Già nella prima fase dell’iniziativa alcuni agricoltori avevano sottolineato come le nuove tecniche e la certificazione potessero tradursi in prezzi migliori e in un maggiore riconoscimento del proprio lavoro. L’obiettivo dichiarato dall’UNDP non era soltanto produrre chicchi di qualità, ma dimostrare che fosse possibile farlo senza sacrificare gli ecosistemi forestali.
È una distinzione fondamentale. Chiedere a un piccolo produttore di proteggere la biodiversità senza offrirgli una prospettiva economica rischia di trasformare la sostenibilità in un costo. Creare invece una filiera capace di riconoscere economicamente quel lavoro può cambiare gli incentivi alla base della produzione.

Il caffè dell’Ecuador può diventare un modello oltre l’Amazzonia?
L’esperienza ecuadoriana non risolve naturalmente il problema globale della deforestazione agricola. Ma suggerisce una direzione: produrre di più non deve necessariamente significare occupare più foresta.
Una parte della futura domanda di caffè potrebbe essere soddisfatta aumentando la produttività delle superfici esistenti, recuperando terreni degradati e sviluppando sistemi agroforestali, anziché continuare ad ampliare la frontiera agricola. È proprio questa una delle strategie indicate dall’UNDP nel presentare il progetto.

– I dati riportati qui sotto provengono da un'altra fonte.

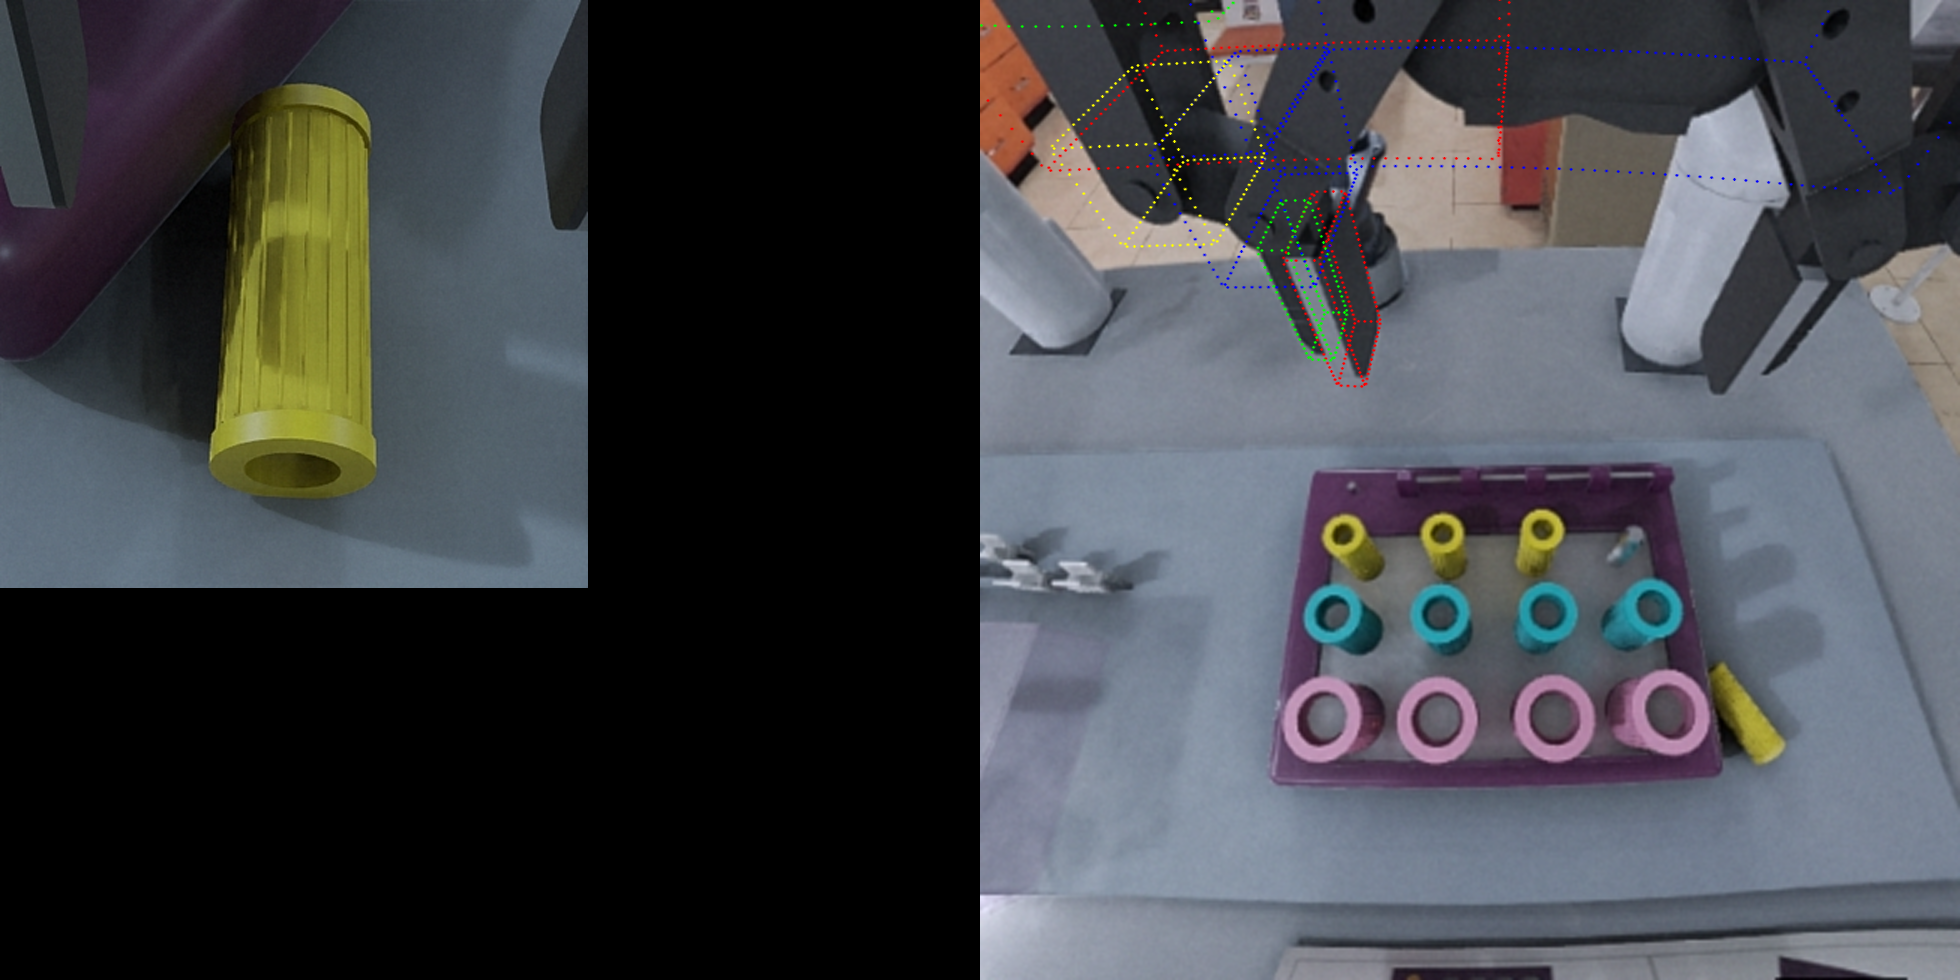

Ed è forse qui che l’esperimento dell’Ecuador diventa interessante anche oltre i confini del Paese. Non racconta soltanto una storia di caffè sostenibile. Mostra cosa può accadere quando tecnologia, mercato e conservazione smettono di essere tre percorsi separati. Nelle aziende agricole amazzoniche coinvolte, un albero lasciato in piedi non rappresenta più necessariamente terreno sottratto alla produzione. Può diventare ombra per il caffè, biodiversità conservata, un dato registrato dal satellite e, infine, una garanzia per chi acquista quel prodotto dall’altra parte dell’oceano. È un cambiamento di prospettiva piccolo solo in apparenza: la foresta non come ostacolo allo sviluppo agricolo, ma come parte del suo valore.